Key technical skills for AI include programming languages like Python, R, and Java, which are essential for building and deploying models. A solid understanding of machine learning and deep learning concepts—such as supervised learning, large language models (LLMs), and generative AI—is crucial. Data skills are equally important, including the ability to clean, process, and manage large datasets using tools like Spark and Hadoop. Underpinning all of this is a strong foundation in math, particularly linear algebra, calculus, and statistics, which supports everything from training models to evaluating their performance.

But soft skills matter just as much.
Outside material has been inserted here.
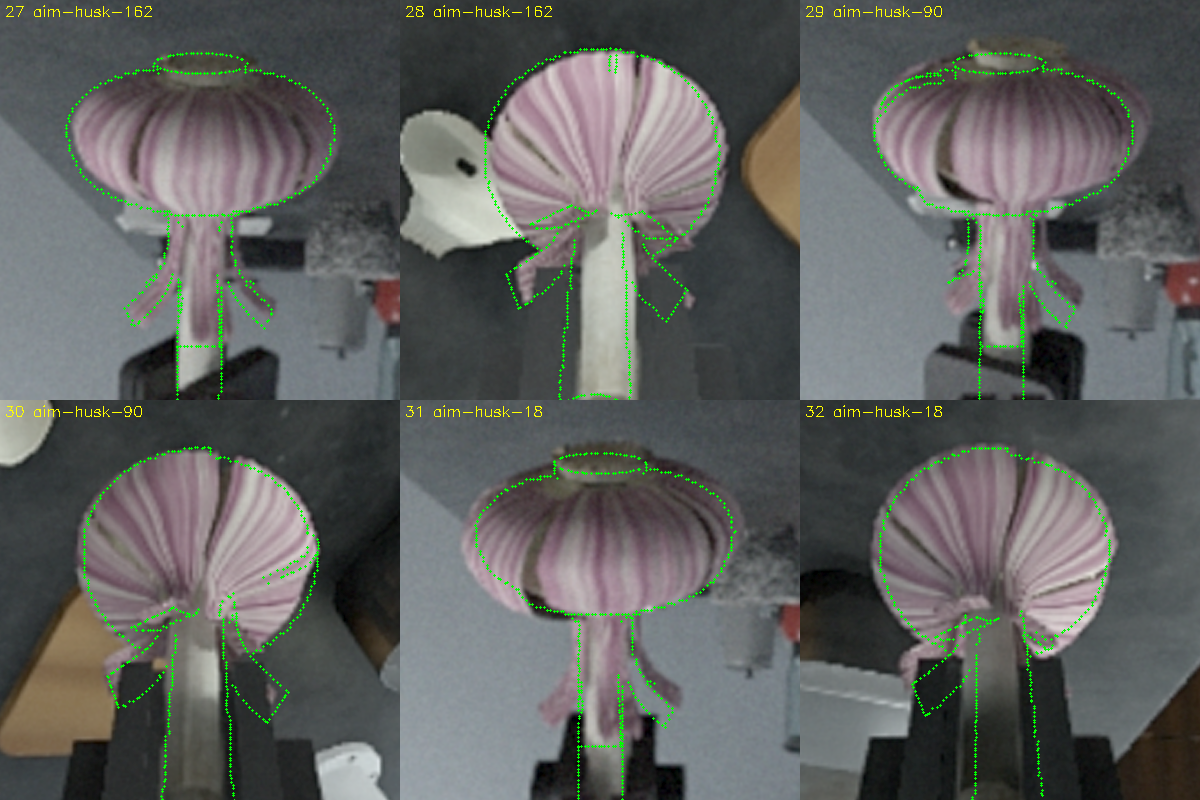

Clear communication is vital for explaining complex ideas to non-technical teams, while collaboration is necessary because AI projects often require working across multiple disciplines. Creativity and logical thinking are key for designing innovative algorithms and troubleshooting problems. Since technology changes quickly, adaptability is essential—professionals who embrace new tools, roles, and workflows will stay ahead. While AI can handle many routine tasks, humans remain critical, especially in areas like testing, auditing, and ethical AI development.

Will tech jobs be automated on a broad scale? It’s too soon to tell. But in the near future, there’s plenty of opportunity to go round.